By the turn of the twentieth century, pockets had become a political issue.
Male writers largely blamed women for women’s lack of pockets and used the fact that they had not demanded pockets as one more reason to dismiss women as silly and frivolous.
It wasn’t always that easy to get a pocket though.
While men’s clothing was being mass produced long before, women were still reliant on dressmakers to make their clothing into the 20th century.
As such, you would think it would be possible for women to get what they wanted, but that wasn’t always the case as Elizabeth Cady Stanton discovered to her chagrin in 1895 when she asked her dressmaker to add pockets to her dress.
The dressmaker objected saying that pockets would “bulge you out just awful” still Stanton persisted and left thinking that she had won the argument and that she would get a dress with pockets.
When she came back to collect her dress, however, she discovered that not one single pocket had been added.
In short, even when women were having their clothing individually tailored they didn’t always have control.
Arguably we have even less control now that most of us are buying ready-made clothing.
If the store doesn’t carry clothes with sufficient pockets, our only recourse is to learn to sew or to shop in the men’s department and neither of these options appeal to most women.

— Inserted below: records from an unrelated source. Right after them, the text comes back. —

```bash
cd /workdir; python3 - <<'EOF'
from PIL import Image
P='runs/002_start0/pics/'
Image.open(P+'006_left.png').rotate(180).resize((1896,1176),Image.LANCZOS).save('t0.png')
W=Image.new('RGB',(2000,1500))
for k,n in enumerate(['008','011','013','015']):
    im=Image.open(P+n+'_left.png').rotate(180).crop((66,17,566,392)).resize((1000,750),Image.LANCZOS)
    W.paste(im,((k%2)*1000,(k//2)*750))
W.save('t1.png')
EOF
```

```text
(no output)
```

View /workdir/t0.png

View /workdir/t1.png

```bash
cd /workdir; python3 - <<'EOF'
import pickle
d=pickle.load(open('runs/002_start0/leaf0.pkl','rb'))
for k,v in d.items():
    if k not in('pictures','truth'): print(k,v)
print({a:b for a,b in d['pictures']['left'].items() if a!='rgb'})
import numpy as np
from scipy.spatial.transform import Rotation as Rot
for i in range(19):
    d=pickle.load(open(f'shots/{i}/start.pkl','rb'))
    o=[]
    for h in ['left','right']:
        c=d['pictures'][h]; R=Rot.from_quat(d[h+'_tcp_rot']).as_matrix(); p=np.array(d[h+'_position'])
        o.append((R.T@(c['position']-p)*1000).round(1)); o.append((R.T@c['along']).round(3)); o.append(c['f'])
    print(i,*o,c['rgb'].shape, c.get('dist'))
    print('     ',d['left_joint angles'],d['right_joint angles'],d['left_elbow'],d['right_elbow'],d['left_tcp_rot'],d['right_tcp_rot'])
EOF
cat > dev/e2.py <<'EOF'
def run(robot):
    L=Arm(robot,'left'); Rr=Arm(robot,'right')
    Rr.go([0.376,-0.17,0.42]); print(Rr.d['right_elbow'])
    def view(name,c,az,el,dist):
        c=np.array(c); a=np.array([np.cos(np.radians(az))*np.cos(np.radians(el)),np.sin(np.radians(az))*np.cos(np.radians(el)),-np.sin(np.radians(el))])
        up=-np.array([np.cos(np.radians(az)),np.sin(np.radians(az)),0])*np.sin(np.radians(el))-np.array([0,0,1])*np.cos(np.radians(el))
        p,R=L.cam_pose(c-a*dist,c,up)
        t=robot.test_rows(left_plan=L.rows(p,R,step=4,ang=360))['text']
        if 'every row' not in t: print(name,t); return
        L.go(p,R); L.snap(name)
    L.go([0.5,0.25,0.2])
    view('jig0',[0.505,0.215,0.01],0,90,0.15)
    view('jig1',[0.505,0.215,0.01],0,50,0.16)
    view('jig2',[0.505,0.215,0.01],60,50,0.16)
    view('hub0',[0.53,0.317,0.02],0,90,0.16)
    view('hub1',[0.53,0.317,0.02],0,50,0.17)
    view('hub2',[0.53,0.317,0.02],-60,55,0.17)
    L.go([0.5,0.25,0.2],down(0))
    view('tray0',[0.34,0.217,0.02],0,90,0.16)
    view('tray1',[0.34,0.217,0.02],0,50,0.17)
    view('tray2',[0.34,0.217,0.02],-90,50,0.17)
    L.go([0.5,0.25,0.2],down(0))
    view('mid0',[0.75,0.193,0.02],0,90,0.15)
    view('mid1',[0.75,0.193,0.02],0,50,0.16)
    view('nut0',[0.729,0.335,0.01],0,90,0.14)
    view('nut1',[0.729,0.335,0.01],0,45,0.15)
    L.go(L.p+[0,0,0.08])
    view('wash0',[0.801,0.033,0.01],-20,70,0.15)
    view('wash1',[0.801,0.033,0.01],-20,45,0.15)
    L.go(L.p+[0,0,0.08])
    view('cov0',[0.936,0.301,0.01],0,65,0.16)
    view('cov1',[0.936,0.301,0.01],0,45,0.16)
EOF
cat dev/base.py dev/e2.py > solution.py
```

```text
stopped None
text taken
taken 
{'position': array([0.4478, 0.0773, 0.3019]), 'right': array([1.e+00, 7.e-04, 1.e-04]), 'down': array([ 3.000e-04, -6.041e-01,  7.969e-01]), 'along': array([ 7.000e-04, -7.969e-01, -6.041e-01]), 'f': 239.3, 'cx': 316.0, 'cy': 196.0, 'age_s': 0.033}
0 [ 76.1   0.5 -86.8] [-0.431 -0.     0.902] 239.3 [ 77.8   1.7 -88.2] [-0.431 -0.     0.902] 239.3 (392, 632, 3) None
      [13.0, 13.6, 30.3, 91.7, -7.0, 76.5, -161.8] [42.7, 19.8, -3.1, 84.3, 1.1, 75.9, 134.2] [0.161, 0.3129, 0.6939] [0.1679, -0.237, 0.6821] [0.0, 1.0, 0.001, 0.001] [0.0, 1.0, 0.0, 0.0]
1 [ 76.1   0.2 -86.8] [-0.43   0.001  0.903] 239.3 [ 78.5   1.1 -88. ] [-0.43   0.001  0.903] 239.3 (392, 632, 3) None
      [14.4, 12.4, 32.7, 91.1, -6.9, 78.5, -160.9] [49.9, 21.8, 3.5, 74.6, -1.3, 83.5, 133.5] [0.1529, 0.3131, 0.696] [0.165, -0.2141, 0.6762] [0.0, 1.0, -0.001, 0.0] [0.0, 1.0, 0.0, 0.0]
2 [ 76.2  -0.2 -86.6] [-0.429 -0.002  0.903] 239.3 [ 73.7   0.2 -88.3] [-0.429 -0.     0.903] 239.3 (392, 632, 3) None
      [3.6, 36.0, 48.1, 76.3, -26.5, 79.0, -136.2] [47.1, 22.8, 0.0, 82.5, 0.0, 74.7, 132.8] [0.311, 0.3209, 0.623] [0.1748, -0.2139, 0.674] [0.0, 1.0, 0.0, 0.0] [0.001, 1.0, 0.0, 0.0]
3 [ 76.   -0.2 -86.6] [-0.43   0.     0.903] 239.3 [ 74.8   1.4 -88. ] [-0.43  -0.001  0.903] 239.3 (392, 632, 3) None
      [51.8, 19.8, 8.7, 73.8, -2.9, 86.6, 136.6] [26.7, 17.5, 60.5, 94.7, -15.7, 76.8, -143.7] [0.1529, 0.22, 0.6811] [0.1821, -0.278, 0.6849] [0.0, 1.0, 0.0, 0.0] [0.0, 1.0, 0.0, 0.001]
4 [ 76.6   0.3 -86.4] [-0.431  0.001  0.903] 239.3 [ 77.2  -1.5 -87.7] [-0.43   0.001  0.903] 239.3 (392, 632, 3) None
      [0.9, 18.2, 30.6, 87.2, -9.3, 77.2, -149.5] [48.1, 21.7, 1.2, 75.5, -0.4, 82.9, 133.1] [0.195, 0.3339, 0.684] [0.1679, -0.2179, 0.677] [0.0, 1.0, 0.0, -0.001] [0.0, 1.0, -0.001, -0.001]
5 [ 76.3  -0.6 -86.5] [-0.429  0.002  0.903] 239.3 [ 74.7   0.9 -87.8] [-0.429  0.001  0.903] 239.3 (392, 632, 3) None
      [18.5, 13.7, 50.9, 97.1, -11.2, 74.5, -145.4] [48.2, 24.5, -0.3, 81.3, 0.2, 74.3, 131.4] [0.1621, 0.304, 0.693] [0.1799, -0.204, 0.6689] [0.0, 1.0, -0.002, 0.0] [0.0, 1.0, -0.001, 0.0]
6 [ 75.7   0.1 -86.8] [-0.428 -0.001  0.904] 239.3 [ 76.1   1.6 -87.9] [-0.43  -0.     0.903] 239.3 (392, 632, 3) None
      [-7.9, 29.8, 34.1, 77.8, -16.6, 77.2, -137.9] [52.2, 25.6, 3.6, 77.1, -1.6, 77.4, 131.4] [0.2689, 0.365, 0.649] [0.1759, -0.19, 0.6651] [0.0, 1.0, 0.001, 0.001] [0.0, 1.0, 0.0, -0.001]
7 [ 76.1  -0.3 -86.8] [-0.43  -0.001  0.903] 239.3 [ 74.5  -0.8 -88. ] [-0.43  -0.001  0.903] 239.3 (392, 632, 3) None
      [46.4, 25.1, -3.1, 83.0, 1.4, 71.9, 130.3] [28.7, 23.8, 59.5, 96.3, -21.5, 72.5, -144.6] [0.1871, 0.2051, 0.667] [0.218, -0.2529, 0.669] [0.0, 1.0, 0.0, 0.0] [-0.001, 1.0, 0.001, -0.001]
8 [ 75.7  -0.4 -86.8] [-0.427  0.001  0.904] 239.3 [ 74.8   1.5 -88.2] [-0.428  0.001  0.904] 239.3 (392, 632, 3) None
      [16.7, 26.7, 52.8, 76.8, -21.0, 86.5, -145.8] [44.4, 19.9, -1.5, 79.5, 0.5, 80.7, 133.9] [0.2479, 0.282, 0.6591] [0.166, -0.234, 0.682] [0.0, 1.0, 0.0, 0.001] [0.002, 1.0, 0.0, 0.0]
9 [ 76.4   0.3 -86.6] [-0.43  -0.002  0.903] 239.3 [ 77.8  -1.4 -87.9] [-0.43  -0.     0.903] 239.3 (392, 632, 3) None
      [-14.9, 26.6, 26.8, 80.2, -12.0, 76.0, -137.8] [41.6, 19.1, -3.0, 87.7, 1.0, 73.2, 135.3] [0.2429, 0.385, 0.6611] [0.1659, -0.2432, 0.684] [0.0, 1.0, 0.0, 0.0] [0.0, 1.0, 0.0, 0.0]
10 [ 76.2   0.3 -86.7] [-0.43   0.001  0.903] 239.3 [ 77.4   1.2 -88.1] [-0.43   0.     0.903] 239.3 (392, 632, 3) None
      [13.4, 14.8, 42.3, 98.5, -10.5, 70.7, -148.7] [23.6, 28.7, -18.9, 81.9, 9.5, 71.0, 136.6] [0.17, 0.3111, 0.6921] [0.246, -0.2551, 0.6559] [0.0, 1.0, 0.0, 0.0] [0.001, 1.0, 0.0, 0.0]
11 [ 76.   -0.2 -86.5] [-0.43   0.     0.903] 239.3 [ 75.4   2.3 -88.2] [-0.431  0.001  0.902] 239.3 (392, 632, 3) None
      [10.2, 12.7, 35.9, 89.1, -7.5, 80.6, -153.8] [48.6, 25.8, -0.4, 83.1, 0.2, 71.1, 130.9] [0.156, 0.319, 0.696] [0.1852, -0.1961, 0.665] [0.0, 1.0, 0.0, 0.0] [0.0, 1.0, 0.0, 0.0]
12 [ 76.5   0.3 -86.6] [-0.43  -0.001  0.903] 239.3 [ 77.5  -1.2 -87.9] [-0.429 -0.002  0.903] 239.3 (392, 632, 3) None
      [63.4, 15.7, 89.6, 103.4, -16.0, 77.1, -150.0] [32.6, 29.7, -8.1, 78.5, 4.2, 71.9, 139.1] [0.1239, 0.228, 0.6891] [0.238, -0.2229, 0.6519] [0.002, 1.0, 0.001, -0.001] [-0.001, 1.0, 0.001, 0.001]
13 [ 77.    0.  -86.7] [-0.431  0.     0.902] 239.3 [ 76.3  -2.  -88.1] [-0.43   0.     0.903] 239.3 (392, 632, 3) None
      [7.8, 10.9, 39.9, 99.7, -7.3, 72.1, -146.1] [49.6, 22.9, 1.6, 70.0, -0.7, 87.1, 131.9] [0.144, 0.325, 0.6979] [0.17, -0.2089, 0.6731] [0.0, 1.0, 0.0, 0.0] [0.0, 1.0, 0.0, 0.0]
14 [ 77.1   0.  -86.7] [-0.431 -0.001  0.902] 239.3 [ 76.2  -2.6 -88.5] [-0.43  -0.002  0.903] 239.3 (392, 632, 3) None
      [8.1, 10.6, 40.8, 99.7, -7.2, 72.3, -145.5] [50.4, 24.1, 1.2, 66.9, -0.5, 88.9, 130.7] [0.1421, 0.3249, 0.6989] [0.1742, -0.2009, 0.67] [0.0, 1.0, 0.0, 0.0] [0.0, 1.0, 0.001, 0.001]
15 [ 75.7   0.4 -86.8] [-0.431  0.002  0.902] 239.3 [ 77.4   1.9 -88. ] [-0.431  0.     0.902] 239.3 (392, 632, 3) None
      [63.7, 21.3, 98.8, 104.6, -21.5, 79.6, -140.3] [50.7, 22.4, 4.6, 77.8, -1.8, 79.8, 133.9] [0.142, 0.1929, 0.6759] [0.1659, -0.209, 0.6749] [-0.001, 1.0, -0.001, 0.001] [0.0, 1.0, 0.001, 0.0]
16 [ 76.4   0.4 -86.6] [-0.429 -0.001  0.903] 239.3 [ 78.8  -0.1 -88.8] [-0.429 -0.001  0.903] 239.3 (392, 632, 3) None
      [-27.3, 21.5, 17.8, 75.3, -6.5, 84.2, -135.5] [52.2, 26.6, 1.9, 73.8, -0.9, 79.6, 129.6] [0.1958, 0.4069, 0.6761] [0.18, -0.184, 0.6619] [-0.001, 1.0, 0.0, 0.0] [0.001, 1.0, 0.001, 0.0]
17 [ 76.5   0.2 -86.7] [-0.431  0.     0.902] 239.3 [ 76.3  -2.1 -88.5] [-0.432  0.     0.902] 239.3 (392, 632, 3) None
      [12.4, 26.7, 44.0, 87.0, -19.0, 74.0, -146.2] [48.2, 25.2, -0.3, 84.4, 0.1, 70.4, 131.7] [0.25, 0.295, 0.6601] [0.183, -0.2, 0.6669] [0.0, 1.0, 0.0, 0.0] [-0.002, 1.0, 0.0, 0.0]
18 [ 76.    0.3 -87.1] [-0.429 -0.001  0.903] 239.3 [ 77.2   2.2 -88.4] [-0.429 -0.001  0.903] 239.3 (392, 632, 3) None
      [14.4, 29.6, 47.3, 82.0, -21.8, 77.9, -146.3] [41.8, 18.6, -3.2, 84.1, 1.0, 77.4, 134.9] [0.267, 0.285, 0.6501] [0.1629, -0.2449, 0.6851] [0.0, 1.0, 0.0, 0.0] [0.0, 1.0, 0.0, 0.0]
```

Unlike men’s clothing, where pockets are an assumed staple, pocket fashion fades in and out for womenswear.
Sometimes women are discouraged from having pockets lest it mess with fine lines and body-hugging silhouettes, other times women are given pockets that are purely decorative, or oddly placed.
None of these things is the norm with men’s clothing.
This issue is not just one of fashion, it is a feminist issue and it has been for a long time.
That’s where I’ll leave you today.
I hope that you’ve enjoyed learning just little bit about pockets and that you’ll come back to join us again soon for another episode of Footnoting History.
In the meantime remember, the best stories are always in the footnotes.